Here’s a pair of words that are occasionally confused: “waive” (to voluntarily give up the right to something) and “waif” (an orphaned child — this one is a bit archaic at this point). The interesting thing about this pair of words is that although their meanings are quite distinct, ithey’re pretty closely related.
The words both arrived in English around the 1200s, coming from the same Norman French root. Nobody is completely sure about origins earlier then that, but there are some words in Old Norse that are pretty close, so it may originally be Scandinavian.
The oldest English citation found by the Oxford English Dictionary for “waive” comes from the Chronicle for 1297, published by somebody with the fairly impressive name Robert of Gloucester (I mean, was he the only Robert, the best one, or what?) At that time “waive” referred to outlawing a person. Another century later the meaning had expanded to include refusing something, disobeying a command, resisting temptation, give something up, or to “convey” something, as in transferring a gift or grant to someone else.
“Waif,” when it first appeared in the 1200s, referred to abandoned property. This meaning stuck for the next few centuries, and then in the 1600s it was was applied to people who lived on the fringes of society. By the 1700s a “waif” came to mean an abandoned person, and in particular a child.
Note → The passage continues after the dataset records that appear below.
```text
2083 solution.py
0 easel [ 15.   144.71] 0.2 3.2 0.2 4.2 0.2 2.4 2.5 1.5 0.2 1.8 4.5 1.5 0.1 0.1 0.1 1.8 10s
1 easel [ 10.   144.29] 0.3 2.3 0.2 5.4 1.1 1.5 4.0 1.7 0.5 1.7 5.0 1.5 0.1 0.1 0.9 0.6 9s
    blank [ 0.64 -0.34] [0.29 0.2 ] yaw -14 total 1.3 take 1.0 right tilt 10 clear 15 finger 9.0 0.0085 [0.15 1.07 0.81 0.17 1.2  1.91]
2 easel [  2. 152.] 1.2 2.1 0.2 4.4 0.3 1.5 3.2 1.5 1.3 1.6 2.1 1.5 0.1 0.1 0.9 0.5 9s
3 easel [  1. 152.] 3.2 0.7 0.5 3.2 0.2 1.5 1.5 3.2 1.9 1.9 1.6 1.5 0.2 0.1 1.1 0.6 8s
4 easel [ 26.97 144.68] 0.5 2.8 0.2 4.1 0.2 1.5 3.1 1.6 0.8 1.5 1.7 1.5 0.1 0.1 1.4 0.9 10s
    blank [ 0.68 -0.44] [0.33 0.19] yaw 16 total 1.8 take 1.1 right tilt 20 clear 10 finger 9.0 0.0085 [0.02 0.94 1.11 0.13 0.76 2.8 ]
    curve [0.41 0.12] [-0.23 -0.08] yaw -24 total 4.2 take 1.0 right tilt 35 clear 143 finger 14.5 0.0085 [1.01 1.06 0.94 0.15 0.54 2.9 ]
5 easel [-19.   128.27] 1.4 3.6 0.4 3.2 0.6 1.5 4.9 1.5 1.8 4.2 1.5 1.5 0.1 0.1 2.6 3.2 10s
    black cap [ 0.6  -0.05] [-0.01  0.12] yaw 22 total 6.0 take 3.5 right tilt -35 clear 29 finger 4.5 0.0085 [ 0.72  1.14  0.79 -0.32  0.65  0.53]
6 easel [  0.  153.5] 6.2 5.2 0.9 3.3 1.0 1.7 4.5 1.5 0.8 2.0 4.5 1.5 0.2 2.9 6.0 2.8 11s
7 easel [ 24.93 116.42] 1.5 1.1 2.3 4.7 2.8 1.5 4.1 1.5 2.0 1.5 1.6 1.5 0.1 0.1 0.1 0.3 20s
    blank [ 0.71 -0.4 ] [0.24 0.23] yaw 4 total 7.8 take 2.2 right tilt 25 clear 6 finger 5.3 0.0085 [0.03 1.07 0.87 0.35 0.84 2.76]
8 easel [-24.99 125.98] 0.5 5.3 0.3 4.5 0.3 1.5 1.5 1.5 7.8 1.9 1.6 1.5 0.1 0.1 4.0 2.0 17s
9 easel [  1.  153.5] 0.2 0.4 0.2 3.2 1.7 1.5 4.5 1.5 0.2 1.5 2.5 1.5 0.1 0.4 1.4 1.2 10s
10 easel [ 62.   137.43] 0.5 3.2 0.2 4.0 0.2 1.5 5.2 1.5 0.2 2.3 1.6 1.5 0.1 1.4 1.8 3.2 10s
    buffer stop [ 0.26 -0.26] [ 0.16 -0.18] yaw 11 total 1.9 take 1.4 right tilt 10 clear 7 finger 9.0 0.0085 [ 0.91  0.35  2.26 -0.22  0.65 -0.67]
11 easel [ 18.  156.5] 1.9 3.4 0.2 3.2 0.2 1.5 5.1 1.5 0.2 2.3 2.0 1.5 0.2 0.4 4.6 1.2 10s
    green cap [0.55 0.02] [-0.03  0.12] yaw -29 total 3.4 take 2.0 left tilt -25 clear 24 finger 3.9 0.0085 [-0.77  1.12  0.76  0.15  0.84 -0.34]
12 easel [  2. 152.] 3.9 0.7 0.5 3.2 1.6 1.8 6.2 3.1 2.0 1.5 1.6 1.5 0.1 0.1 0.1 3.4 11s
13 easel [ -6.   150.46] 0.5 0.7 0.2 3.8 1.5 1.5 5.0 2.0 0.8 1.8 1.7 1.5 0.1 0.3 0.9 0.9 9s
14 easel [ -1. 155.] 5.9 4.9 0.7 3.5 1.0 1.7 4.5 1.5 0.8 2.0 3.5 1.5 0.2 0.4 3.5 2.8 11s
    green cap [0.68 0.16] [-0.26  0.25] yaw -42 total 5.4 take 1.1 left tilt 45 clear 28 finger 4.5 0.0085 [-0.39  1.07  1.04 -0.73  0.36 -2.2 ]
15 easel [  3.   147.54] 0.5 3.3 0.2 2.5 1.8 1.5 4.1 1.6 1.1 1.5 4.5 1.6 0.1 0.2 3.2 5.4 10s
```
Originally the main difference between “waive” and “waif” was simply that one was a verb and the other a noun — now, of course, you might not think they’re related at all, except that they look similar. You might be thinking that “wave” and “waver” might be somewhere in the same family tree too, and you’d be right! You have to go back a thousand years or so to find it, but the connection — probably — is that same Old Norse root.